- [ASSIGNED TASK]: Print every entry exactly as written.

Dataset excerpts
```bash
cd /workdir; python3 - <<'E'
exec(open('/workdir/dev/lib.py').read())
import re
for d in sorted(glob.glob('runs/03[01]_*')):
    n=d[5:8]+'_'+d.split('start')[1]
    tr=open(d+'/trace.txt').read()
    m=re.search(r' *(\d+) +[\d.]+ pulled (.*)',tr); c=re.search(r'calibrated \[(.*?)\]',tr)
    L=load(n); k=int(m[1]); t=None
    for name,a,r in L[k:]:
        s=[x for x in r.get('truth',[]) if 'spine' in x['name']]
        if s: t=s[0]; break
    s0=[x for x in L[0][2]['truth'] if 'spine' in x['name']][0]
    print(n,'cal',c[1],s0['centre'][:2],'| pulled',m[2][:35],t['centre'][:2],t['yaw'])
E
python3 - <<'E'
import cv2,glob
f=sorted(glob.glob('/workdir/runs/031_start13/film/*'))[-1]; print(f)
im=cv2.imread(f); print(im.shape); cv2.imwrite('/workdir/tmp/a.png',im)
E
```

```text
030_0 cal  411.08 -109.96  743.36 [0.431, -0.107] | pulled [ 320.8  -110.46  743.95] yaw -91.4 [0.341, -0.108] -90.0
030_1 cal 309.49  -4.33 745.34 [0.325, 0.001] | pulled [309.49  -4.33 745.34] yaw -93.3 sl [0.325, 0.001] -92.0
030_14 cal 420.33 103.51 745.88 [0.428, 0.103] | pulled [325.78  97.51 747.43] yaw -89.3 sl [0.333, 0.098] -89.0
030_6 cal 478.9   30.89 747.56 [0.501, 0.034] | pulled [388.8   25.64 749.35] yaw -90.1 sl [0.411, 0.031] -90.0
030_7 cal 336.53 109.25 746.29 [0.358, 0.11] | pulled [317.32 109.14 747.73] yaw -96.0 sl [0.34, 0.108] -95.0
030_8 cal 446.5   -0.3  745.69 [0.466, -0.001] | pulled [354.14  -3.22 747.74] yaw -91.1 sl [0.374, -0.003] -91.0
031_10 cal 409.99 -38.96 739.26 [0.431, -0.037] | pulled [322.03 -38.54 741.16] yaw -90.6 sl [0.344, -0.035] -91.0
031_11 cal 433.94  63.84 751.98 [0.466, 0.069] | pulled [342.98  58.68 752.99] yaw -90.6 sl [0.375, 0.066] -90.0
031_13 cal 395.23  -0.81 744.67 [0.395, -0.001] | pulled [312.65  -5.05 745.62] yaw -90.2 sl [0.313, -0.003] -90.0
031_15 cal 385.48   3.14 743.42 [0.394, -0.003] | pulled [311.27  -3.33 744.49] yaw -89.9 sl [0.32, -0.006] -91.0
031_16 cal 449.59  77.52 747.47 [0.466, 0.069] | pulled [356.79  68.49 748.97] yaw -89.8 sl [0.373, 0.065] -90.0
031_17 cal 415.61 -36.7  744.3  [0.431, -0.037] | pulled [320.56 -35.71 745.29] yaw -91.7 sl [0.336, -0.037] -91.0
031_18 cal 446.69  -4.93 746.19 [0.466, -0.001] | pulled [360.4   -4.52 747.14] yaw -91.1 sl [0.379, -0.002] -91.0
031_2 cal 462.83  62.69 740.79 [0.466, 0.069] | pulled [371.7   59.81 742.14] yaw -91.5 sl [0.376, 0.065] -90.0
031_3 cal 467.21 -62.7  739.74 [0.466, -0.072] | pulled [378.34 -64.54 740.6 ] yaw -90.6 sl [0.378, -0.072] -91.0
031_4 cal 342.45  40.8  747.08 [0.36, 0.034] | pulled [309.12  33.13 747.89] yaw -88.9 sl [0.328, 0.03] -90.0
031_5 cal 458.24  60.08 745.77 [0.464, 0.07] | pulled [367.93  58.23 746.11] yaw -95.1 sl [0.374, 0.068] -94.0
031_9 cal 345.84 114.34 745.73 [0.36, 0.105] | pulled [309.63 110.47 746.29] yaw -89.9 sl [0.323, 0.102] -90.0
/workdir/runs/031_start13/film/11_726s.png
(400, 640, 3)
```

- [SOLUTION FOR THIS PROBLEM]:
```bash
cd /workdir; python3 - <<'E'
exec(open('/workdir/dev/lib.py').read())
import re
for d in sorted(glob.glob('runs/03[01]_*')):
    n=d[5:8]+'_'+d.split('start')[1]
    tr=open(d+'/trace.txt').read()
    m=re.search(r' *(\d+) +[\d.]+ pulled (.*)',tr); c=re.search(r'calibrated \[(.*?)\]',tr)
    L=load(n); k=int(m[1]); t=None
    for name,a,r in L[k:]:
        s=[x for x in r.get('truth',[]) if 'spine' in x['name']]
        if s: t=s[0]; break
    s0=[x for x in L[0][2]['truth'] if 'spine' in x['name']][0]
    print(n,'cal',c[1],s0['centre'][:2],'| pulled',m[2][:35],t['centre'][:2],t['yaw'])
E
python3 - <<'E'
import cv2,glob
f=sorted(glob.glob('/workdir/runs/031_start13/film/*'))[-1]; print(f)
im=cv2.imread(f); print(im.shape); cv2.imwrite('/workdir/tmp/a.png',im)
E
```

```text
030_0 cal  411.08 -109.96  743.36 [0.431, -0.107] | pulled [ 320.8  -110.46  743.95] yaw -91.4 [0.341, -0.108] -90.0
030_1 cal 309.49  -4.33 745.34 [0.325, 0.001] | pulled [309.49  -4.33 745.34] yaw -93.3 sl [0.325, 0.001] -92.0
030_14 cal 420.33 103.51 745.88 [0.428, 0.103] | pulled [325.78  97.51 747.43] yaw -89.3 sl [0.333, 0.098] -89.0
030_6 cal 478.9   30.89 747.56 [0.501, 0.034] | pulled [388.8   25.64 749.35] yaw -90.1 sl [0.411, 0.031] -90.0
030_7 cal 336.53 109.25 746.29 [0.358, 0.11] | pulled [317.32 109.14 747.73] yaw -96.0 sl [0.34, 0.108] -95.0
030_8 cal 446.5   -0.3  745.69 [0.466, -0.001] | pulled [354.14  -3.22 747.74] yaw -91.1 sl [0.374, -0.003] -91.0
031_10 cal 409.99 -38.96 739.26 [0.431, -0.037] | pulled [322.03 -38.54 741.16] yaw -90.6 sl [0.344, -0.035] -91.0
031_11 cal 433.94  63.84 751.98 [0.466, 0.069] | pulled [342.98  58.68 752.99] yaw -90.6 sl [0.375, 0.066] -90.0
031_13 cal 395.23  -0.81 744.67 [0.395, -0.001] | pulled [312.65  -5.05 745.62] yaw -90.2 sl [0.313, -0.003] -90.0
031_15 cal 385.48   3.14 743.42 [0.394, -0.003] | pulled [311.27  -3.33 744.49] yaw -89.9 sl [0.32, -0.006] -91.0
031_16 cal 449.59  77.52 747.47 [0.466, 0.069] | pulled [356.79  68.49 748.97] yaw -89.8 sl [0.373, 0.065] -90.0
031_17 cal 415.61 -36.7  744.3  [0.431, -0.037] | pulled [320.56 -35.71 745.29] yaw -91.7 sl [0.336, -0.037] -91.0
031_18 cal 446.69  -4.93 746.19 [0.466, -0.001] | pulled [360.4   -4.52 747.14] yaw -91.1 sl [0.379, -0.002] -91.0
031_2 cal 462.83  62.69 740.79 [0.466, 0.069] | pulled [371.7   59.81 742.14] yaw -91.5 sl [0.376, 0.065] -90.0
031_3 cal 467.21 -62.7  739.74 [0.466, -0.072] | pulled [378.34 -64.54 740.6 ] yaw -90.6 sl [0.378, -0.072] -91.0
031_4 cal 342.45  40.8  747.08 [0.36, 0.034] | pulled [309.12  33.13 747.89] yaw -88.9 sl [0.328, 0.03] -90.0
031_5 cal 458.24  60.08 745.77 [0.464, 0.07] | pulled [367.93  58.23 746.11] yaw -95.1 sl [0.374, 0.068] -94.0
031_9 cal 345.84 114.34 745.73 [0.36, 0.105] | pulled [309.63 110.47 746.29] yaw -89.9 sl [0.323, 0.102] -90.0
/workdir/runs/031_start13/film/11_726s.png
(400, 640, 3)
```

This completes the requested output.